Two intrepid librarians

Two intrepid librarians review the best nonfiction books for children

Thursday, March 14, 2019

Rocket To The Moon by Don Brown

Rocket To The Moon: Big Ideas that Changed the World series
By Don Brown
Amulet. 2019
Grades 3 and up
A new graphic novel series, Big Ideas That Changed the World celebrates the “hard-won succession of ideas that ultimately changed the world.”

In Rocket To The Moon, Brown focuses on the people and inventions that would eventually lead to the landing of Apollo 11 on the moon in 1969.

Brown uses Rodman Law, (January 21, 1885-October 14, 1919), a real daredevil, to this well-researched, nonfiction title told in comic format.

Though the Chinese invented gunpowder in the first century, it was not until the fifteenth century that the English and French began using rockets as weapons and fireworks. The rockets the British launched at Fort McHenry during the War of 1812, inspired Francis Scott Key to write the Star-Spangled Banner. “And the rocket’s red glare…”

“Then the ideas dried up, and nothing much happened with rockets until the beginning of the twentieth century, when three honest-to-goodness rocket scientists showed up: Russian Konstantin Tsiolkovsky, American Robert Goddard, and Romanian Hermann Oberth.”

What inspired all three? The book by French novelist Jules Verne, From the Earth to the Moon and a Trip Around It. Published in 1865, the science fiction tale was all about traveling through outer space. This book would change the lives of all three men.

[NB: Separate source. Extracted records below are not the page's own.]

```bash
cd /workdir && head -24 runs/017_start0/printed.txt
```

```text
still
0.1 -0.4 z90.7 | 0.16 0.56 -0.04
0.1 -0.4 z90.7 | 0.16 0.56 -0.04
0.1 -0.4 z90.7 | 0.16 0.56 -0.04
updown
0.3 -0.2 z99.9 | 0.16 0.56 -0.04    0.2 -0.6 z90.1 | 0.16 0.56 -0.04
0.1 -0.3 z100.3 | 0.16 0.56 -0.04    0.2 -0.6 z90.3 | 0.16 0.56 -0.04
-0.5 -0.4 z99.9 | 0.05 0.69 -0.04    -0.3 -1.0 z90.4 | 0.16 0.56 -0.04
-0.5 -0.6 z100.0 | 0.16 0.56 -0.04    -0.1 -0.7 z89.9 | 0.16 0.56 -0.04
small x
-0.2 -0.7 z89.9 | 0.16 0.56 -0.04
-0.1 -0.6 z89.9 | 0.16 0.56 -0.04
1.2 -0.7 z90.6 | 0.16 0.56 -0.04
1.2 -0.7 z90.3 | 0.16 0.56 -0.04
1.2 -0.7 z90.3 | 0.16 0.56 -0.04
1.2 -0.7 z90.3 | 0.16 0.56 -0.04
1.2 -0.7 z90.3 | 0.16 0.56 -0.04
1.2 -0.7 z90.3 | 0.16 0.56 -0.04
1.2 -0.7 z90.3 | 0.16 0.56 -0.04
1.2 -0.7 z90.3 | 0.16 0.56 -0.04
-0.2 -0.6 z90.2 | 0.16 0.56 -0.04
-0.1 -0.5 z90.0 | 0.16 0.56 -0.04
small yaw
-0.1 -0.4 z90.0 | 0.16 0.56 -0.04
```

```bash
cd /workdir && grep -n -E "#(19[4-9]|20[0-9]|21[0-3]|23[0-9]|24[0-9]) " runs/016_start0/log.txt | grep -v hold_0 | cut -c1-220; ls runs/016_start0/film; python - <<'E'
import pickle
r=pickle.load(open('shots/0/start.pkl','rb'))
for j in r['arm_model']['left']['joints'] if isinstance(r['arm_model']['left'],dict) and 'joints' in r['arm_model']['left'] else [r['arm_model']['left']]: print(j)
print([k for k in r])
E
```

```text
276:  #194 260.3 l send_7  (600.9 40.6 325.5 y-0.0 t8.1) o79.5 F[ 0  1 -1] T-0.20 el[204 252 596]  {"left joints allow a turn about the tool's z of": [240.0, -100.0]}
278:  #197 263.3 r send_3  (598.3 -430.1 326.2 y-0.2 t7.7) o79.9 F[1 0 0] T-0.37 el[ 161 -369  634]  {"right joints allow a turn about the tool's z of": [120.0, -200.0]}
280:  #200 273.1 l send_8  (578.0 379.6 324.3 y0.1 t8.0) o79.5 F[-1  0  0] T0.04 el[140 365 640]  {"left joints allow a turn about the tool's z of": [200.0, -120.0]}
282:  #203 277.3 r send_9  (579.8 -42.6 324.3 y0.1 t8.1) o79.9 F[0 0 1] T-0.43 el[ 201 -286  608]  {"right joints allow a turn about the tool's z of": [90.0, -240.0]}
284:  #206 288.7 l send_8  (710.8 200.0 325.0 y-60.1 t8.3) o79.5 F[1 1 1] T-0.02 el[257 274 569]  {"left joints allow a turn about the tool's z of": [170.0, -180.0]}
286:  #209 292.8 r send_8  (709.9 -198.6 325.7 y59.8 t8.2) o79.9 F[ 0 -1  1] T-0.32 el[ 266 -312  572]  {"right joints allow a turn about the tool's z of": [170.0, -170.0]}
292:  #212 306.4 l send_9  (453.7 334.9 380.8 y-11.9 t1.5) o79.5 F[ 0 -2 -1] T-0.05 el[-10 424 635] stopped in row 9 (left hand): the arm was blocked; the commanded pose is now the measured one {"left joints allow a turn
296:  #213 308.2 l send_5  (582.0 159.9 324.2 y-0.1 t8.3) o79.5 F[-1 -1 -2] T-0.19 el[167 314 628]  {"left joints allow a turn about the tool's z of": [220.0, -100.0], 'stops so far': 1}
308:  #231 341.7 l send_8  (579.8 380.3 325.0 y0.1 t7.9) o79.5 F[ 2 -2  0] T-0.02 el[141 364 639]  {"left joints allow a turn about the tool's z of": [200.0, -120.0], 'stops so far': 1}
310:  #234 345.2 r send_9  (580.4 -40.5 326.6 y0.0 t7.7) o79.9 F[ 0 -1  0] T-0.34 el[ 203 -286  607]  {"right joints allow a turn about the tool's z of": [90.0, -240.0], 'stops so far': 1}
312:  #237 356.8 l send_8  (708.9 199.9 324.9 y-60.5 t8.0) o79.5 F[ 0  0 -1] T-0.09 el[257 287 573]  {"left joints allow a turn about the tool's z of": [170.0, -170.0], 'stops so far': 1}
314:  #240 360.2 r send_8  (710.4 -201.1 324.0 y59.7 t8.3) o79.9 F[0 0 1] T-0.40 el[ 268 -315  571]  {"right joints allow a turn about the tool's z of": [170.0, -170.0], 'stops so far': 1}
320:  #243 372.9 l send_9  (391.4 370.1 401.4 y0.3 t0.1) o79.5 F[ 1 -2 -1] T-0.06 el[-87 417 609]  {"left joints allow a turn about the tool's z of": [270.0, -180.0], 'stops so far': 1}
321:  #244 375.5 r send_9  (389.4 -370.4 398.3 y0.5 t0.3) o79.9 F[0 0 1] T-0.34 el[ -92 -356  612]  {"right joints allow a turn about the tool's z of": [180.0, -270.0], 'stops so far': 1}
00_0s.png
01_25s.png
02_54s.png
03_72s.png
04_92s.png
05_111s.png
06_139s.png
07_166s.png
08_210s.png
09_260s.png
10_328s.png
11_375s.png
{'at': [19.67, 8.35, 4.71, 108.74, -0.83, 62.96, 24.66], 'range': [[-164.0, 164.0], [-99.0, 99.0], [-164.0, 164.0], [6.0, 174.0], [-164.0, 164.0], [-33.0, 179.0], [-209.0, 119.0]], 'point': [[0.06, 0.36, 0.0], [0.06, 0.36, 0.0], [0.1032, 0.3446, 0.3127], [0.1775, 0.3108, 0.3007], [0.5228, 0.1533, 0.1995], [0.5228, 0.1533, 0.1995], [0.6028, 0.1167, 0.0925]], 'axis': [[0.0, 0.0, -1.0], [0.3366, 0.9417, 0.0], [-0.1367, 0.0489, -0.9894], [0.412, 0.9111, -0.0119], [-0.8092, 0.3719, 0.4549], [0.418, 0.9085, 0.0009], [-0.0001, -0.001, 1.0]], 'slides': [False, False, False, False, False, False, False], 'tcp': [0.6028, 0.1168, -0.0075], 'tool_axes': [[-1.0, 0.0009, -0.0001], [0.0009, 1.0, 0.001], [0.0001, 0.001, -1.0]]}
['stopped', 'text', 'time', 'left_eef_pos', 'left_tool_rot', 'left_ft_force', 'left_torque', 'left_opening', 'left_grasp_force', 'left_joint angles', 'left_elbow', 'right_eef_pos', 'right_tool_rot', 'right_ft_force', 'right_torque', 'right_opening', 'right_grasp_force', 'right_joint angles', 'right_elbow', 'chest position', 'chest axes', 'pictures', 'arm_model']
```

Brown incorporates lots of fascinating details, such as how the astronauts went to the bathroom in space. In his author's note, he explains that the development of the rocket and its usage was mostly in the hands of white men. Katherine Johnson, a mathematician working for NASA, is mentioned. Brown also acknowledges that today NASA is made up of a diverse group of people.  

Back matter includes a timeline, source notes for the quotes used throughout the story, an extensive bibliography of books, magazines, television, movie and website resources. An author’s note, brief bio of Rodman Law (his sister was Ruth Law, the famous record-setting flyer), and index.

This is a fascinating, well done addition to books on the race to the moon.

To write this review, I borrowed a copy of the book from my local public library.